Date as long as you want. One person or many people. One at a time, or all at once. Your call.
Know that you’re ready to commit to one of these people for the rest of your life? Cool. Go ahead and get married. (But also, don’t feel like you have to. Keep dating all the peoples for the rest of your life if that’s what you want and what makes you happy.)
This marriage commitment ceremony should be small and intimate, with family and close friends only. Maybe at a courthouse. Maybe in your backyard. Your call. Focus should be on the commitment you’re making.
Do all the hard and important things that build a lifelong relationship. Go to therapy (together and alone), commit to regular date nights, have children, travel, communicate (regularly), support each other through miscarriages and family deaths and pandemics and all the hard shit that makes up real life. Stay married. (If that’s what matters to you. If it’s not working and you’re not happy, that’s okay too.)
10 years in, throw a WEDDING. You know what it takes to make a marriage, and you’ve done a lot of it already. There’s more to come, for sure, but you deserve to celebrate. Renew those vows, involve all the people in both of your lives… throw the WEDDING.
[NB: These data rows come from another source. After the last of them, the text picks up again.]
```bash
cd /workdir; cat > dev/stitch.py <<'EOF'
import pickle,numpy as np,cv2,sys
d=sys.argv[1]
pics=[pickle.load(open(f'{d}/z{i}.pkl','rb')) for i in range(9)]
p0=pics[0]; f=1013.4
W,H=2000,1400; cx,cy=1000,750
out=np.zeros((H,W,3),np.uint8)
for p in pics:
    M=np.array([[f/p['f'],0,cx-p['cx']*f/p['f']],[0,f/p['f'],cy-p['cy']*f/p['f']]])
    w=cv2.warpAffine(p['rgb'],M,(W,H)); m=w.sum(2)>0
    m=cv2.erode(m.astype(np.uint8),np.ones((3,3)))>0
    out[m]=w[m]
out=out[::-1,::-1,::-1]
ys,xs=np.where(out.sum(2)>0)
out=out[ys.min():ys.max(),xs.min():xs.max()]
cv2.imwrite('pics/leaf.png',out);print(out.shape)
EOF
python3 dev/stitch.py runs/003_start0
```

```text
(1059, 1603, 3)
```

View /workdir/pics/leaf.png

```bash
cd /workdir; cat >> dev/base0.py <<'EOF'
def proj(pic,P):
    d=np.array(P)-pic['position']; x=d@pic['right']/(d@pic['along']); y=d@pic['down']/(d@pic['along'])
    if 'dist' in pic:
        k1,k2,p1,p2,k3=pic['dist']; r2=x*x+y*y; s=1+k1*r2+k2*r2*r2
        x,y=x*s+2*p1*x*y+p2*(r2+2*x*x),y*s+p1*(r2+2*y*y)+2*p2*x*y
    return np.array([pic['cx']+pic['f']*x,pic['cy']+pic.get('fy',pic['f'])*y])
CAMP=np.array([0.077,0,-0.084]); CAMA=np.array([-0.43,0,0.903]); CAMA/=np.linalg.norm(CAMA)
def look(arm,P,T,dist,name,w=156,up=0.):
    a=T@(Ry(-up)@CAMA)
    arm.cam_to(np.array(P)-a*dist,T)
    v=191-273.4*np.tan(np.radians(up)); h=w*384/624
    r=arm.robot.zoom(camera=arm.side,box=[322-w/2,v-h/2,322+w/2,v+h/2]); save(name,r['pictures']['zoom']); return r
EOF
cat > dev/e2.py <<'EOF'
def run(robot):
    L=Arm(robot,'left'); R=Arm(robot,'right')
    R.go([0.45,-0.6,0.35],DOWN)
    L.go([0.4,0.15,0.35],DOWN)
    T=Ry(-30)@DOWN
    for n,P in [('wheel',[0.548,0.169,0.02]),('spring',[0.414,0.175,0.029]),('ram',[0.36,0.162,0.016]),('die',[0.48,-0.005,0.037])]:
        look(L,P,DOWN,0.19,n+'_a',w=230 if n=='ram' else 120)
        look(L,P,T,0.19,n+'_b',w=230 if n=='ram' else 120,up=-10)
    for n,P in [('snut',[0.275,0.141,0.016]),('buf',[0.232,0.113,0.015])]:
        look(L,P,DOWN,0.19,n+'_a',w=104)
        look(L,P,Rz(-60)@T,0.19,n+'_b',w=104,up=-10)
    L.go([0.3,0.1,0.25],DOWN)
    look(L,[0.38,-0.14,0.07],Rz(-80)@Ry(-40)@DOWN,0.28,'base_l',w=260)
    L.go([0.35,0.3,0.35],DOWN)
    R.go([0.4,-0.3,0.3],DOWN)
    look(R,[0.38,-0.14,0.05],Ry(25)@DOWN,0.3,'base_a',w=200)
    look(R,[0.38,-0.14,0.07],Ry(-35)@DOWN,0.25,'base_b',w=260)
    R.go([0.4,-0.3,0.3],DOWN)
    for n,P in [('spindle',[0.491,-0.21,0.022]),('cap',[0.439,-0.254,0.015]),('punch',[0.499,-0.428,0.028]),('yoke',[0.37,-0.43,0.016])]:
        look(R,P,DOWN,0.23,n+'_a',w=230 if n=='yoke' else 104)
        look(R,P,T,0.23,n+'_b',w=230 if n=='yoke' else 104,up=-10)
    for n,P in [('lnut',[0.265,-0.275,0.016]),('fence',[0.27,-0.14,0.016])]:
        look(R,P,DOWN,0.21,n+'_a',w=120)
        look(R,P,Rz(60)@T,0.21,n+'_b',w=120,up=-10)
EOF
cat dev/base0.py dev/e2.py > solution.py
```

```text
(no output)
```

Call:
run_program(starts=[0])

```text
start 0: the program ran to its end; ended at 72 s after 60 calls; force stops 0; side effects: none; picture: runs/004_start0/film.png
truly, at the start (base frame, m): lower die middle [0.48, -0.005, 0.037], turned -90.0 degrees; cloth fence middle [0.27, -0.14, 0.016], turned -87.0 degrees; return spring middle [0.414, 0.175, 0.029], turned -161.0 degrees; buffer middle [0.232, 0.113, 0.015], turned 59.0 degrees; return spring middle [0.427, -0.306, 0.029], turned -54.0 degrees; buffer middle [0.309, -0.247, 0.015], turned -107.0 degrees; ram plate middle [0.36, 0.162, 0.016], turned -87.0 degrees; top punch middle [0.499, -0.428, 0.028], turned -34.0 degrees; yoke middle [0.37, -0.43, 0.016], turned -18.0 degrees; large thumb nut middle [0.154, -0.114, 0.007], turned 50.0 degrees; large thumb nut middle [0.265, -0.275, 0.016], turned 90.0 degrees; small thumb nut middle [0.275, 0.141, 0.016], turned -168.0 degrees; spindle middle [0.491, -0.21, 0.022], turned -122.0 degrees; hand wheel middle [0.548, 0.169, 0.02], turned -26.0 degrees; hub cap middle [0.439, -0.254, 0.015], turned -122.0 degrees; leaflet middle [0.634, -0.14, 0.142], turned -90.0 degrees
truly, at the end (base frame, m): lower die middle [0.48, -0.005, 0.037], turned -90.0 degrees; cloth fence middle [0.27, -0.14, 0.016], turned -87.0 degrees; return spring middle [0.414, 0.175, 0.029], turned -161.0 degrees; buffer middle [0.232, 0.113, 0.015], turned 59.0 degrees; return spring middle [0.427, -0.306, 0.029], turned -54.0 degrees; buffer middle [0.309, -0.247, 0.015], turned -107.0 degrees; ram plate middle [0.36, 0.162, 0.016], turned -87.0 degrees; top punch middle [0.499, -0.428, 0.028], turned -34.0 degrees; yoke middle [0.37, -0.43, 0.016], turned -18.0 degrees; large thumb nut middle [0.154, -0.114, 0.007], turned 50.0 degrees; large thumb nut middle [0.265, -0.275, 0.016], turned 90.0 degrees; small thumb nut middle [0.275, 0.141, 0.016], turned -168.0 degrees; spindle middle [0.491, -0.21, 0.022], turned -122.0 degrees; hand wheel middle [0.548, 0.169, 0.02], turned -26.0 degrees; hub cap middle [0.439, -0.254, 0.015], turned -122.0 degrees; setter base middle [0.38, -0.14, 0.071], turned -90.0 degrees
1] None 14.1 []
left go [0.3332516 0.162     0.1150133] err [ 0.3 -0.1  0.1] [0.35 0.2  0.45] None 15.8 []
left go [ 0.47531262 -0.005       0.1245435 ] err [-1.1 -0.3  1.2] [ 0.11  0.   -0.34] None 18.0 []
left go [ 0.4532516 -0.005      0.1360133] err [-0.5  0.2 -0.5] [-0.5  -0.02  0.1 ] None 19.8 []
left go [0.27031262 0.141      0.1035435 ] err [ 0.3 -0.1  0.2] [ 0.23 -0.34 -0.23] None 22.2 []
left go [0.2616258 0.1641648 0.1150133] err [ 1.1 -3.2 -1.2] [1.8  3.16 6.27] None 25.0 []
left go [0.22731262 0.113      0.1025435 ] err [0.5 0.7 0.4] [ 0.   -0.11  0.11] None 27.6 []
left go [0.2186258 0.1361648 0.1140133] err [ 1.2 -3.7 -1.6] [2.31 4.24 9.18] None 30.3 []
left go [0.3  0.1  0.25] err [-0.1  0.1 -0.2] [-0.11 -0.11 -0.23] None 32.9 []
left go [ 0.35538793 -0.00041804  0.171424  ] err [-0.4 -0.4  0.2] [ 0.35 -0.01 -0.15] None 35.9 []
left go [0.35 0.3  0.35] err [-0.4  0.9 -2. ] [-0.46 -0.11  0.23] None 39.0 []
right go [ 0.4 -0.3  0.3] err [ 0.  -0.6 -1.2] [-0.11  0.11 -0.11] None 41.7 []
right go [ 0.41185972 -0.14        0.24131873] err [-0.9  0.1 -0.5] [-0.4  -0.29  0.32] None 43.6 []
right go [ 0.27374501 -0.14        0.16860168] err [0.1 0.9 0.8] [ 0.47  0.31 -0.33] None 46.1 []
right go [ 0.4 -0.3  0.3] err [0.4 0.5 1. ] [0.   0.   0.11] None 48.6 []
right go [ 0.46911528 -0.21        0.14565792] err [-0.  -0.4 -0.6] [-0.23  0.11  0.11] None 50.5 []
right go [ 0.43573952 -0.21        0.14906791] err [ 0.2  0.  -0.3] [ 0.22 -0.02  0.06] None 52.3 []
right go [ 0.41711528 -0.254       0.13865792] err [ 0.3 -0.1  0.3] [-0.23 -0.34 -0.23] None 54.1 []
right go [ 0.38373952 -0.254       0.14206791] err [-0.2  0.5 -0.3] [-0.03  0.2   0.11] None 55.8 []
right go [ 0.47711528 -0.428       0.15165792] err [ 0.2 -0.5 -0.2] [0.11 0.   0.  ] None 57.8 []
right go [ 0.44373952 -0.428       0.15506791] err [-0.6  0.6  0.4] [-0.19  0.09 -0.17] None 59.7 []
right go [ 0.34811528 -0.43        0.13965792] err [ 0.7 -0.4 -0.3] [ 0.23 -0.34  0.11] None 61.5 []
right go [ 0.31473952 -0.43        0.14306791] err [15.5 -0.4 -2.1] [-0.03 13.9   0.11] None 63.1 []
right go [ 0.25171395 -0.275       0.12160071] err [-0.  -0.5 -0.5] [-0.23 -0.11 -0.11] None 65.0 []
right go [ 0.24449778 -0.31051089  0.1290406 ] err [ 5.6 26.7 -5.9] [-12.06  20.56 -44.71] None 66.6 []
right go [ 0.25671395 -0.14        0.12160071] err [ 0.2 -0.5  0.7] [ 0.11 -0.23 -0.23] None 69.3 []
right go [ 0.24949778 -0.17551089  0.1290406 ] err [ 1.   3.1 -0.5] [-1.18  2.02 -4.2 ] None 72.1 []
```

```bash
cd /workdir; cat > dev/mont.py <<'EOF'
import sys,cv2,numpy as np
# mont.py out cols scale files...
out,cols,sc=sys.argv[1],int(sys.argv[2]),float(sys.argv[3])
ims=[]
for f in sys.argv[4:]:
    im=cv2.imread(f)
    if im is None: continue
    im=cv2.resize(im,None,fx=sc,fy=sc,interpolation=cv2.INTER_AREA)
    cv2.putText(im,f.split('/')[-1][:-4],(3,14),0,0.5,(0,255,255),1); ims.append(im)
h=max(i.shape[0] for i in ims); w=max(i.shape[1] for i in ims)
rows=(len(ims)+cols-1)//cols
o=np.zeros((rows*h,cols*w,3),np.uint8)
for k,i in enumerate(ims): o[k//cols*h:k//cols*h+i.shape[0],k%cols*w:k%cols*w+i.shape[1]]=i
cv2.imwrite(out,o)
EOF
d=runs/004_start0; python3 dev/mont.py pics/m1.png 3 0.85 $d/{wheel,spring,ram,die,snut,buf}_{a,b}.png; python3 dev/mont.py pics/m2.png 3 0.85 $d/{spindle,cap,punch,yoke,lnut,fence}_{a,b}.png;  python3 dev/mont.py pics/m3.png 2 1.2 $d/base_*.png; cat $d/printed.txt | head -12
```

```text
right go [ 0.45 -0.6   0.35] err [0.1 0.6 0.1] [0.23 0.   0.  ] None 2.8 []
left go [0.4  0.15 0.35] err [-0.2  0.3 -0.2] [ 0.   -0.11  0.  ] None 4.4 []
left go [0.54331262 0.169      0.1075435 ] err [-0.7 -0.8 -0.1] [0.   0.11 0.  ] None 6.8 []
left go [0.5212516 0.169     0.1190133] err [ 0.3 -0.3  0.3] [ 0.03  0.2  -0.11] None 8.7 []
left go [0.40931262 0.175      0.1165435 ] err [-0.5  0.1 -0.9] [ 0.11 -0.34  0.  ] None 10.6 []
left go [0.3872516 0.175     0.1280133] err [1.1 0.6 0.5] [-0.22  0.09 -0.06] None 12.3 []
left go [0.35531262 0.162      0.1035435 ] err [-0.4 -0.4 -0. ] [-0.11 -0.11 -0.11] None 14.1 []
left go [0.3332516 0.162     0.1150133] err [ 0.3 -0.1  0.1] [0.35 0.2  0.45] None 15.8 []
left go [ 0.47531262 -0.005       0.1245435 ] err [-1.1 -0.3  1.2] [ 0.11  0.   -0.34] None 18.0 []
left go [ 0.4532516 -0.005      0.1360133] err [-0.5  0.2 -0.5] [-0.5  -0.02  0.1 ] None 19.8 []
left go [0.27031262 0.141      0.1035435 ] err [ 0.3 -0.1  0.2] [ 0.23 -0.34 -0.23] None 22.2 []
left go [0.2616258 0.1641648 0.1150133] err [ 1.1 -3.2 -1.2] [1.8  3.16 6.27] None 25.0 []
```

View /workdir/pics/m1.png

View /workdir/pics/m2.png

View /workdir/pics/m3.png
Continue to be married. Celebrate as often as you’d like the longer you’re married. Because while marriage is not for everyone (and should absolutely not be something we feel like we have to do), I do believe it’s worth celebrating when you commit to it and DO. THE. WORK. Just like all the other hard stuff we do in life that we don’t really know how to celebrate (this is definitely a topic for another blog post…).
I’m not naïve enough to think this will be the answer to all the problems we encounter with marriage in our society, but I do think it could be a move in the right direction. A direction that puts more emphasis on the marriage, and life you’re committing to, and less emphasis on the actual wedding and celebration. And while I know 2020 has been a REAL hard year for lots of couples, and the wedding industry, what I’m seeing is what I’ve always envisioned your marriage commitment ceremony should look like. Small, intimate, personal, (and affordable). While I want every 2020 couple who had to postpone to have the wedding they’d like, I’ll be curious to see how many find it necessary to plan a big reception a year later, when you already have the marriage. Perhaps COVID was a push in the right direction in terms of forcing us to think about what really matters when it comes to weddings and marriage.
* To be clear, I don’t think this is exclusively a problem for women, but I do want to acknowledge that I think this is a much LARGER problem for women than it is for men. Based on a history of patriarchy, our roles were to get married and make babies, and these days the wedding is the first step. I know a lot has changed since then, but the world we live in now still has this as a foundation, and this influence definitely has a large impact on the wedding industry.